Position objects in an array - easily?

jd's picture

Hello gang! I have a comp where I am trying to arrange 3d objects (spheres/cubes/etc.) in circles/grids/globes and such in physical space.

Being the math-impaired individual I am I ask: Has anyone made any helper comps for generating position data in patterns like i mentioned? Grids, circles, spheres, cubes, etc. etc. Is simple math for those who get it, but for me is like capers, still doesn't make sense to me. This seems to scream iterators, have looked thru a bunch in the Kineme forums, but still hoping for gold..

Example: I have 20 spheres in a circle, I have laboriously placed them in a nice sexy circle pattern, and now I want to contract the circle and would rather not spend an afternoon at it and then change my mind.
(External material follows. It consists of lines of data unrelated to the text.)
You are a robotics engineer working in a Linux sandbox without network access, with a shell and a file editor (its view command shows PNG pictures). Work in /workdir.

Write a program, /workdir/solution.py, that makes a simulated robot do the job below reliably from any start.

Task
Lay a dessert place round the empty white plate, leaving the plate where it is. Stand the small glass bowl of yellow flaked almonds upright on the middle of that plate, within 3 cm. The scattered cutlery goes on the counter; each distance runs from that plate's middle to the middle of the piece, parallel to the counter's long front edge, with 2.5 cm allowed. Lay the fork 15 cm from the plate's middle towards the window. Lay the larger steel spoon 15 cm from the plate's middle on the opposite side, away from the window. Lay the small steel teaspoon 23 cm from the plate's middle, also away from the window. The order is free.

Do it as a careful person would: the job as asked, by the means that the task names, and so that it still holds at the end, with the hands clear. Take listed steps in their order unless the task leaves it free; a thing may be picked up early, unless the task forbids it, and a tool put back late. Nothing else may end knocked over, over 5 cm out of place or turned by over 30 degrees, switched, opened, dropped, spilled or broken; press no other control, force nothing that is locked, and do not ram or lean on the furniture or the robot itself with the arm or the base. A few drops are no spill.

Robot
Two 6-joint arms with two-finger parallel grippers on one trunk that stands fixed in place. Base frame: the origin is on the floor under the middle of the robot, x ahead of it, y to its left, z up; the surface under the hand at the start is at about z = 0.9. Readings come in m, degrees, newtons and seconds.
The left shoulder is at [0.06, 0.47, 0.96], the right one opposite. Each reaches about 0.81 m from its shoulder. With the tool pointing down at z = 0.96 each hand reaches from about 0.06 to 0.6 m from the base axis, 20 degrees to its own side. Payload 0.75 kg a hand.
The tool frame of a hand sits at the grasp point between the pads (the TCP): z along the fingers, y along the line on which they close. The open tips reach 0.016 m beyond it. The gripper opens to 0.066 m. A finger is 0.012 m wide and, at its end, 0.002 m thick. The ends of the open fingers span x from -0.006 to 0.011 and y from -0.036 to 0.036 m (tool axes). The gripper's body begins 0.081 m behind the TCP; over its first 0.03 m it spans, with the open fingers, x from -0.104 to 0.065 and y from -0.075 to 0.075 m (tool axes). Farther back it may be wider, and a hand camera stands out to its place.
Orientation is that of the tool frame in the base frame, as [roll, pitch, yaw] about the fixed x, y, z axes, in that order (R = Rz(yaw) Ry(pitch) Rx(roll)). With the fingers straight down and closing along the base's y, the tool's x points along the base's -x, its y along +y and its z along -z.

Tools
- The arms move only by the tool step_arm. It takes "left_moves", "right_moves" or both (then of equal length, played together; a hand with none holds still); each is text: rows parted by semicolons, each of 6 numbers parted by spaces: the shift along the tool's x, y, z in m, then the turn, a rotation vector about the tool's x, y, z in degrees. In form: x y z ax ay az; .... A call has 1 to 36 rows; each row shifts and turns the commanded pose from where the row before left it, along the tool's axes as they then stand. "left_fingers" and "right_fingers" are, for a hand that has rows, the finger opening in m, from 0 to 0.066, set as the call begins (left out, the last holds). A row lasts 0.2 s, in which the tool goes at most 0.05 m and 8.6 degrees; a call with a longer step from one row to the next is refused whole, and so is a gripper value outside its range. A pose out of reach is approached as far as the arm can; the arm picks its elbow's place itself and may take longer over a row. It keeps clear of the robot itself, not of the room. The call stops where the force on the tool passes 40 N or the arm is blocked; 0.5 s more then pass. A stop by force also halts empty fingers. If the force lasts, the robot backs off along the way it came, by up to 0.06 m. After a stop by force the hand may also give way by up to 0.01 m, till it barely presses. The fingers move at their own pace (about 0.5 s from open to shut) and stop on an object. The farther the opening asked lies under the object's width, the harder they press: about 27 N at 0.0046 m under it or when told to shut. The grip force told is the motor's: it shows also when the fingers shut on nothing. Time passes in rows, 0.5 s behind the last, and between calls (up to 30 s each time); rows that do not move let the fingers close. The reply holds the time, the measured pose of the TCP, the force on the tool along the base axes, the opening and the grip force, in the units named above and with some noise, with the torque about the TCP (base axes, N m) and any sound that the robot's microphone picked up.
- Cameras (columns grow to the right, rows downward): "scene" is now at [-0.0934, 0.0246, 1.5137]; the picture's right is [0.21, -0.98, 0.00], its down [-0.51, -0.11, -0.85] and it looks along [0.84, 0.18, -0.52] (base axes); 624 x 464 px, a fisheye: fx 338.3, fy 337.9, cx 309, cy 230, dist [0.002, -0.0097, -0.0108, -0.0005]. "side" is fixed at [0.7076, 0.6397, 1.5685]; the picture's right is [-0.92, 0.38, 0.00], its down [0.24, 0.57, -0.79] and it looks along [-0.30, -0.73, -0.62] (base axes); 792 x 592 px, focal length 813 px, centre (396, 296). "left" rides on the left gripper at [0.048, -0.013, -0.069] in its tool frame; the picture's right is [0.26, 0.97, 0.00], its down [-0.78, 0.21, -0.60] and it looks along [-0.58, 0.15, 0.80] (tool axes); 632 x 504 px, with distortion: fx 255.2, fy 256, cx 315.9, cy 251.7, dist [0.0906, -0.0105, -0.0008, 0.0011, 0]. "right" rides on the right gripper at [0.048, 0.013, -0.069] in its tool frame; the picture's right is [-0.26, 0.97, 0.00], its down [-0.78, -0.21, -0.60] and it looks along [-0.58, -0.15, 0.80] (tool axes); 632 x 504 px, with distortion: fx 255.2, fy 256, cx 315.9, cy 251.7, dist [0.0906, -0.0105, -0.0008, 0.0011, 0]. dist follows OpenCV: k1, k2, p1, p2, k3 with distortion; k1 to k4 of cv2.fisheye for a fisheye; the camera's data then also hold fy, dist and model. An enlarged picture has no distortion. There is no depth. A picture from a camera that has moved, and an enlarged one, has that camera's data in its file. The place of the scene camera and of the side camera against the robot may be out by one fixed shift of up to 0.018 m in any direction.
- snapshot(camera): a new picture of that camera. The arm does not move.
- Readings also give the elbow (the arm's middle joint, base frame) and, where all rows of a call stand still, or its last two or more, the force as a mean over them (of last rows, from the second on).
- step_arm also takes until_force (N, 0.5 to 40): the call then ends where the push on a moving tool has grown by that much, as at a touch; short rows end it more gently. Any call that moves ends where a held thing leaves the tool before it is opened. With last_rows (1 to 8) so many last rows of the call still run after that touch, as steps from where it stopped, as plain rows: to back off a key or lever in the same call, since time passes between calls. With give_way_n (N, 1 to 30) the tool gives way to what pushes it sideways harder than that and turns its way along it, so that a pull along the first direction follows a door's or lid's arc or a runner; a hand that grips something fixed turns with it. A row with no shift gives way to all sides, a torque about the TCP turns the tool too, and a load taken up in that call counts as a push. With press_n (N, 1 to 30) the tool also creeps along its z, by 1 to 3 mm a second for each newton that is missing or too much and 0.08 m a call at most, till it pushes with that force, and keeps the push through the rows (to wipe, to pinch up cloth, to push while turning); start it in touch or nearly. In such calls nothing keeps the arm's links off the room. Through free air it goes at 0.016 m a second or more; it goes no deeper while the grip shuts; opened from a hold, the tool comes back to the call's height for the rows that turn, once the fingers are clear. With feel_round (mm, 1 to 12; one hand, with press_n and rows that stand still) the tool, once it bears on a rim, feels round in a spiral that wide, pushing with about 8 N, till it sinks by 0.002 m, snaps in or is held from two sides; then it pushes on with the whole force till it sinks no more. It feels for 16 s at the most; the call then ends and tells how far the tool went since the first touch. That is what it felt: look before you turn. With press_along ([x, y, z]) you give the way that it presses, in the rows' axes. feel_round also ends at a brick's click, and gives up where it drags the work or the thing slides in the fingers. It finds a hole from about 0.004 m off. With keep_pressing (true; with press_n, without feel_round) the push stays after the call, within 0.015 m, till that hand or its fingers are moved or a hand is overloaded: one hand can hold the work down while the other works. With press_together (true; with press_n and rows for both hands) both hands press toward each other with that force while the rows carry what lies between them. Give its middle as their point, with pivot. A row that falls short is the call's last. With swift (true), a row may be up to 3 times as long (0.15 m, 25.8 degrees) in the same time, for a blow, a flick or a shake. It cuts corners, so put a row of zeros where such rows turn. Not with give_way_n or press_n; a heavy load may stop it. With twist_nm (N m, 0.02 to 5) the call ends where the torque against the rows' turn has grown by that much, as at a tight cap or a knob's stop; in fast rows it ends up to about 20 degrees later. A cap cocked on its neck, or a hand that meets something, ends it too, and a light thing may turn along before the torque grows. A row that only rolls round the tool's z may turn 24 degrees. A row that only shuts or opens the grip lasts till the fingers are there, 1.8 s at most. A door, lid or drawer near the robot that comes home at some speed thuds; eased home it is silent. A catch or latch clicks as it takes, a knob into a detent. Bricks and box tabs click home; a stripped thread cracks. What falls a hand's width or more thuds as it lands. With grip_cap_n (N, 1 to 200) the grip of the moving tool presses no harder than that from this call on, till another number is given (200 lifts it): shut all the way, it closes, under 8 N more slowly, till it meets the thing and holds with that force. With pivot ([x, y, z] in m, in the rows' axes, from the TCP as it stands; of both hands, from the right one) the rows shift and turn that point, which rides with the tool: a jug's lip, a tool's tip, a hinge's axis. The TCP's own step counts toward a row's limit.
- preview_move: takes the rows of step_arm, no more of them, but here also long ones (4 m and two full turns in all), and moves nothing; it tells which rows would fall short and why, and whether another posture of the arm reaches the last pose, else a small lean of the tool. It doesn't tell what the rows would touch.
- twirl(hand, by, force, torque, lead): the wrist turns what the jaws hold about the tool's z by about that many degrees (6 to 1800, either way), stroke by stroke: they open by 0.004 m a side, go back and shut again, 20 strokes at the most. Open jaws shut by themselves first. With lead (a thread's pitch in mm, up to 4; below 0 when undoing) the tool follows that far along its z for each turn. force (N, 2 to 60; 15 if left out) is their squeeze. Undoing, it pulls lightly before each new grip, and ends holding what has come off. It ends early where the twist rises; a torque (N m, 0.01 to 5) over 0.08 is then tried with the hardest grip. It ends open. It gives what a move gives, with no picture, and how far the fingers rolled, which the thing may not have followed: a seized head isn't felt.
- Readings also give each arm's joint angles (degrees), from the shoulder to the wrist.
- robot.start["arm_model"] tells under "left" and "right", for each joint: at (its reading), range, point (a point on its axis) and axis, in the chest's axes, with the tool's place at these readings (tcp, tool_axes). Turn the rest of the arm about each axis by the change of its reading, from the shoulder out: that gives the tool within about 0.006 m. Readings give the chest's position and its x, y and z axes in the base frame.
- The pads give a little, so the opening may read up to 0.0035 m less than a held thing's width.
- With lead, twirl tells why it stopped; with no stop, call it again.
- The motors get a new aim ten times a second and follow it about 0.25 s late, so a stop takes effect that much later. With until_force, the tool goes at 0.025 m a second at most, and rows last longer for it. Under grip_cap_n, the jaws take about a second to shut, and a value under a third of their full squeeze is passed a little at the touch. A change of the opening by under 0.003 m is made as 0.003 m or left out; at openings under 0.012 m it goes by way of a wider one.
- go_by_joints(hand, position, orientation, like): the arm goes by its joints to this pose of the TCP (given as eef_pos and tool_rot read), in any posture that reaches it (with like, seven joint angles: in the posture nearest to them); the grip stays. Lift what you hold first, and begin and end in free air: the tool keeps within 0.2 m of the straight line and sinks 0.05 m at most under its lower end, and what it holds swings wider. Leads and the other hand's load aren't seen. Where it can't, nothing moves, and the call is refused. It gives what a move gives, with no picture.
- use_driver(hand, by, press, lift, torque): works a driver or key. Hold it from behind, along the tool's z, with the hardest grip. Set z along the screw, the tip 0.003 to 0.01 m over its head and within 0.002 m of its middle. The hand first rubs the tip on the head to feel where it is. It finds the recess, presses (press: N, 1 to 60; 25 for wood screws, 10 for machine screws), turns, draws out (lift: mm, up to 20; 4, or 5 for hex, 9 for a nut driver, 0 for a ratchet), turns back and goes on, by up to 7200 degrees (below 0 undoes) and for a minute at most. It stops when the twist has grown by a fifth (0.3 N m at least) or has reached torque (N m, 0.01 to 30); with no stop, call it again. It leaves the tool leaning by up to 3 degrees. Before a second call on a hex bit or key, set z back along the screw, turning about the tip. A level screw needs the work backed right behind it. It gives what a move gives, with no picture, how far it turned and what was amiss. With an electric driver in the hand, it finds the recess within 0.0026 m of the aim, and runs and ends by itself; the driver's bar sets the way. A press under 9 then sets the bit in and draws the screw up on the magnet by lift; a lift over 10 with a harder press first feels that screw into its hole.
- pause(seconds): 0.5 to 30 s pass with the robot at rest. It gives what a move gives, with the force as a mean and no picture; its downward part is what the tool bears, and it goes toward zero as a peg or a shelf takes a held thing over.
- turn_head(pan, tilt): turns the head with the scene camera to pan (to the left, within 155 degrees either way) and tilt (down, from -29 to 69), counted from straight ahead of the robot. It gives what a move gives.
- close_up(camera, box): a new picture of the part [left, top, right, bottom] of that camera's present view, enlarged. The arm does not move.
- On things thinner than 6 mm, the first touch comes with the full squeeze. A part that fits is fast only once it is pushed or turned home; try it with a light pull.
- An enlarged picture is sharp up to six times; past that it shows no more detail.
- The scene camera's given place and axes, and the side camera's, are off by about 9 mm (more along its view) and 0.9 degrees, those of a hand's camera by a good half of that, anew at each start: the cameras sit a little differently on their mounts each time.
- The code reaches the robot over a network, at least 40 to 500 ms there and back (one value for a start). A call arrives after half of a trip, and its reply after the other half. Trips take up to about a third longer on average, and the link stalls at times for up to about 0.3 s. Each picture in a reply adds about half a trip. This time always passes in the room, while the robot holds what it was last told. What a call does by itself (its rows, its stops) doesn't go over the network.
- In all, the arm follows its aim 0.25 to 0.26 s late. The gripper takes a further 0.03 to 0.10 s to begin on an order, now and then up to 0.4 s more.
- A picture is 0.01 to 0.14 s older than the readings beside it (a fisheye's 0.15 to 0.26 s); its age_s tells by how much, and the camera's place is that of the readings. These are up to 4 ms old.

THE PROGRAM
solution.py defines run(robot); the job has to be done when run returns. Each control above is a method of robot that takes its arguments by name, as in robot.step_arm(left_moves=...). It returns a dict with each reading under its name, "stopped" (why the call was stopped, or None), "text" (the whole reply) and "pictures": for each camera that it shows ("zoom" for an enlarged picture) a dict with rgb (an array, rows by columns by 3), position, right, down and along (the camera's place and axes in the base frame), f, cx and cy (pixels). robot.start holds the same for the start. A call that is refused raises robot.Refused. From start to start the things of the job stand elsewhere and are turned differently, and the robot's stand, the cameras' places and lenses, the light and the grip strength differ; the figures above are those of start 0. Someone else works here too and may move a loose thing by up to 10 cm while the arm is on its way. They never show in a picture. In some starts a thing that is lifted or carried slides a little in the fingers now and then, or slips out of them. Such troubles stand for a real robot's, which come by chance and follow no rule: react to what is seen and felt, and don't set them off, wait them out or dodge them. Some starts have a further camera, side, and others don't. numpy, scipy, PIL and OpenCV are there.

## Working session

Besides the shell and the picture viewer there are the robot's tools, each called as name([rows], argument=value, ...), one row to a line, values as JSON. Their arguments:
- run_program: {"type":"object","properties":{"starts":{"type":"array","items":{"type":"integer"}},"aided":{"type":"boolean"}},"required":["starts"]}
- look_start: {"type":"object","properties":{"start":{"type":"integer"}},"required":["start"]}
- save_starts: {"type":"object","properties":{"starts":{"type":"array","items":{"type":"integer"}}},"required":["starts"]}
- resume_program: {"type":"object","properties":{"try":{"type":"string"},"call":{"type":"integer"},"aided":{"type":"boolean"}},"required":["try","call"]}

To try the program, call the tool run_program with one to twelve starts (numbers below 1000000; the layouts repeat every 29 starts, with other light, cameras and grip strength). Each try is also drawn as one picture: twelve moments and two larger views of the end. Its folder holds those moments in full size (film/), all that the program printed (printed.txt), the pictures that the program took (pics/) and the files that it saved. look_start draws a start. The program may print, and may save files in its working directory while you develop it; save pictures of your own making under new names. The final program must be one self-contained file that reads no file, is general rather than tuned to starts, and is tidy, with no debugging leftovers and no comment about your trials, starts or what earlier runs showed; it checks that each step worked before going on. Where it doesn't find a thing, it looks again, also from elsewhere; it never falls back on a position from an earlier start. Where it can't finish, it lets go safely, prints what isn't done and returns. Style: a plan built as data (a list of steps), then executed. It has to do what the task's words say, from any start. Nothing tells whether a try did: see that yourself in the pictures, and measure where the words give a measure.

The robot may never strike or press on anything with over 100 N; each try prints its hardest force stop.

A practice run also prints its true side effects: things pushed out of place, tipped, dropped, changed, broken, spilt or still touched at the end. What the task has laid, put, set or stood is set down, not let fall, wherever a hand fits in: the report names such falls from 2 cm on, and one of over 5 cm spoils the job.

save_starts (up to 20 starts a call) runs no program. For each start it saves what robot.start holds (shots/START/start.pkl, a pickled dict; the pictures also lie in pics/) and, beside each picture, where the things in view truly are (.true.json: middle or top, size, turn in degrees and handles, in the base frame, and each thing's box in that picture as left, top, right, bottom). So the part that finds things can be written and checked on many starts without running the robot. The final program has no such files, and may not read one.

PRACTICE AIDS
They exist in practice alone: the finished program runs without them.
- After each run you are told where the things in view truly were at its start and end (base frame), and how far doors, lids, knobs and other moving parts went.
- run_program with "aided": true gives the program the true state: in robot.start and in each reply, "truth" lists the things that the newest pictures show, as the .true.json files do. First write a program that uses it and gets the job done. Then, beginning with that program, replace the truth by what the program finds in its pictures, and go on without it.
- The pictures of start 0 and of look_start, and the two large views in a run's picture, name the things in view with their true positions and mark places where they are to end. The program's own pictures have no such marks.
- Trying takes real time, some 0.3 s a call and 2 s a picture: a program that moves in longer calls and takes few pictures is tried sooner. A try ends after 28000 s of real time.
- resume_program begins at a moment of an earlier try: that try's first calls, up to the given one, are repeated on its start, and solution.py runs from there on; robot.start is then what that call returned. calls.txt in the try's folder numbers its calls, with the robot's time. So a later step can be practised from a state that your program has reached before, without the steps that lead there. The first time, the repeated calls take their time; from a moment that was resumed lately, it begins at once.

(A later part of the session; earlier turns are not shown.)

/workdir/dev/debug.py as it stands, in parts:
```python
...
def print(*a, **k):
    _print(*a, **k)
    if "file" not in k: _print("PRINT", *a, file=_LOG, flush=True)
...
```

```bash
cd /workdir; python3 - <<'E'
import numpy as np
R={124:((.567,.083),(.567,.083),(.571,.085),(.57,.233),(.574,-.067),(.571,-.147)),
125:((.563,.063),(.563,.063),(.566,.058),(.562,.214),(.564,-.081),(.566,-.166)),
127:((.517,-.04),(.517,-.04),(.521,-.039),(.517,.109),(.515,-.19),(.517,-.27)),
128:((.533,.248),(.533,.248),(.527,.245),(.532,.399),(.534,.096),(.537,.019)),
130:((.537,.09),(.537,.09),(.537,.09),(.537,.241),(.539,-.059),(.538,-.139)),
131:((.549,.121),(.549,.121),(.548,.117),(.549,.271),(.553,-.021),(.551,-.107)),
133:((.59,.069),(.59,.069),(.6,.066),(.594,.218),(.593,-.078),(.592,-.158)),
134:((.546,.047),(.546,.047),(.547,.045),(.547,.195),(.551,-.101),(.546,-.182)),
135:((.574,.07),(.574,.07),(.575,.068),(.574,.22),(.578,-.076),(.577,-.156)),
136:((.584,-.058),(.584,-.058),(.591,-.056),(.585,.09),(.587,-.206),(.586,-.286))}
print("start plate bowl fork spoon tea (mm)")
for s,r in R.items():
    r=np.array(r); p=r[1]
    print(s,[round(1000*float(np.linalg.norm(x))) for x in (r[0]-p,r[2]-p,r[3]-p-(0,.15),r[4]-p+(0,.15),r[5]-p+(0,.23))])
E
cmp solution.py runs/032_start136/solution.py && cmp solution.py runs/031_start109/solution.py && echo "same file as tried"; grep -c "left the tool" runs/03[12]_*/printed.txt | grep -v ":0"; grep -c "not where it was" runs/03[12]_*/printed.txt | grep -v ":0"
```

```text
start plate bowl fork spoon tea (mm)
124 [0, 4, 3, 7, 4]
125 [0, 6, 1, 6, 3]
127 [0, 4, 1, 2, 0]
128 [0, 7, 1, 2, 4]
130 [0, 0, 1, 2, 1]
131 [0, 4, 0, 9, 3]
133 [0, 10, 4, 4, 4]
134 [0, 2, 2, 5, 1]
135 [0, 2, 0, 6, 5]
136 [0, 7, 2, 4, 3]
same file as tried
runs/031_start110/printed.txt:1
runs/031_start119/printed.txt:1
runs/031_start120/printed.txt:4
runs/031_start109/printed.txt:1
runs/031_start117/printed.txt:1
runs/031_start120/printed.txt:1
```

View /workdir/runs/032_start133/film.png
Or maybe change to 14 spheres in a circle... that kind of thing.

cheers! jd

Serious Cyrus's picture
Re: Position objects in an array - easily?
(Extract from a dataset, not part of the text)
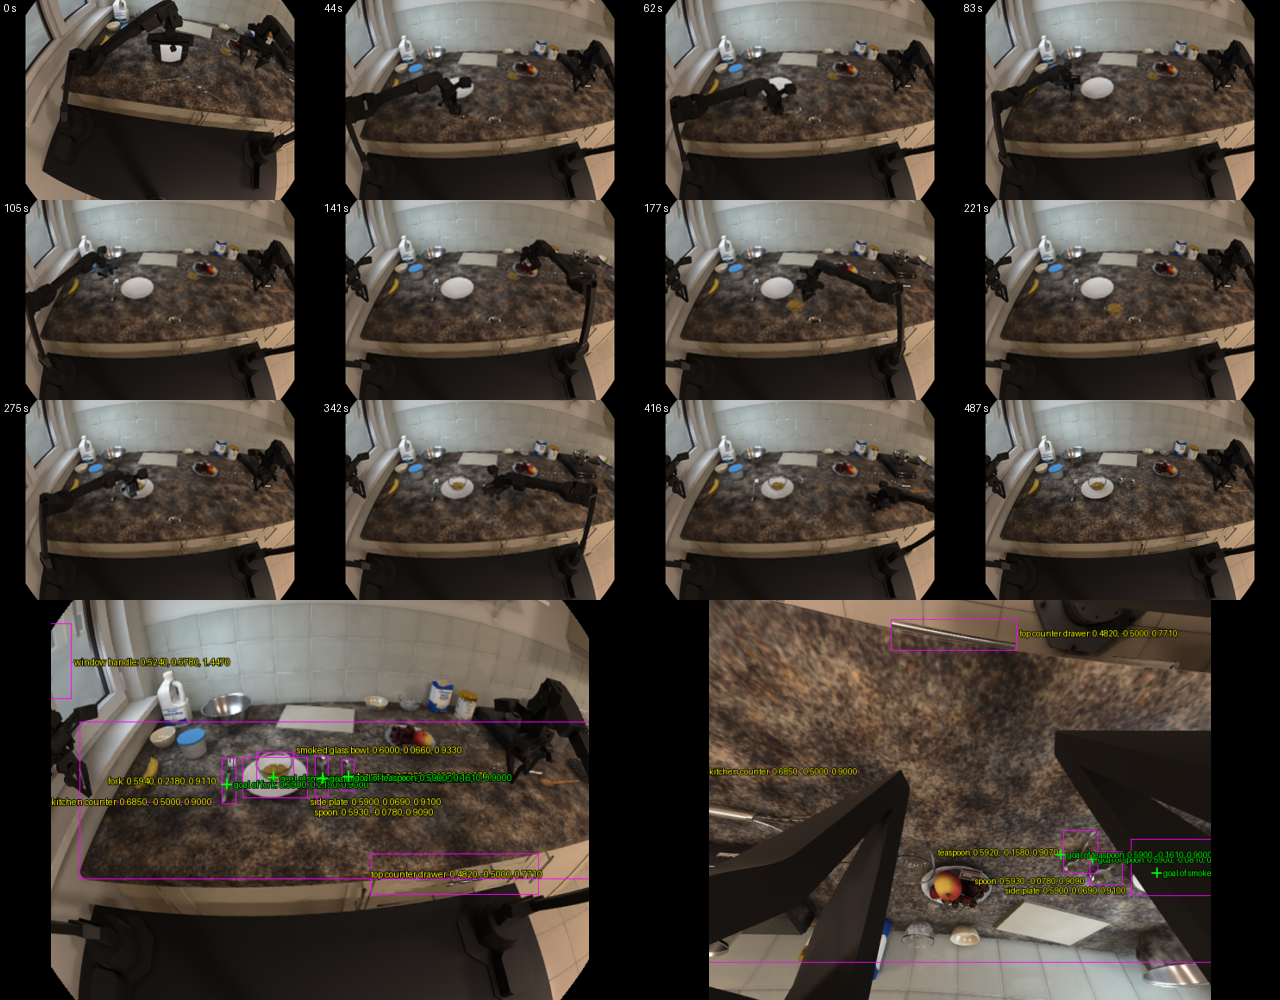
You'll probably have to scrap your placed circles, you could put it all in a 3d transform patch snd scale, which would contract and grow the circle, but that would also change the scale of the objects themselves.

Another easy way to do it is with the replicate in space patch, similar to an iterator, but has a fairly easy way to do what you want, using origins and final positions. Here's a quick patch I did with a cube to make a circle pattern, you can change how many elements with the copies input splitter, this also works out the final rotation with a bit of math. Also change the radius with a published input inside the replicate in space patch.

For a grid, you'd use 2 nested replicate in space patches, use one to build rows, then another to replicate those rows into columns.

Replicate in space doesn't seem to work with the circle patch though.... On the plus side, shadows work with replicate in space, butnot in an iterator.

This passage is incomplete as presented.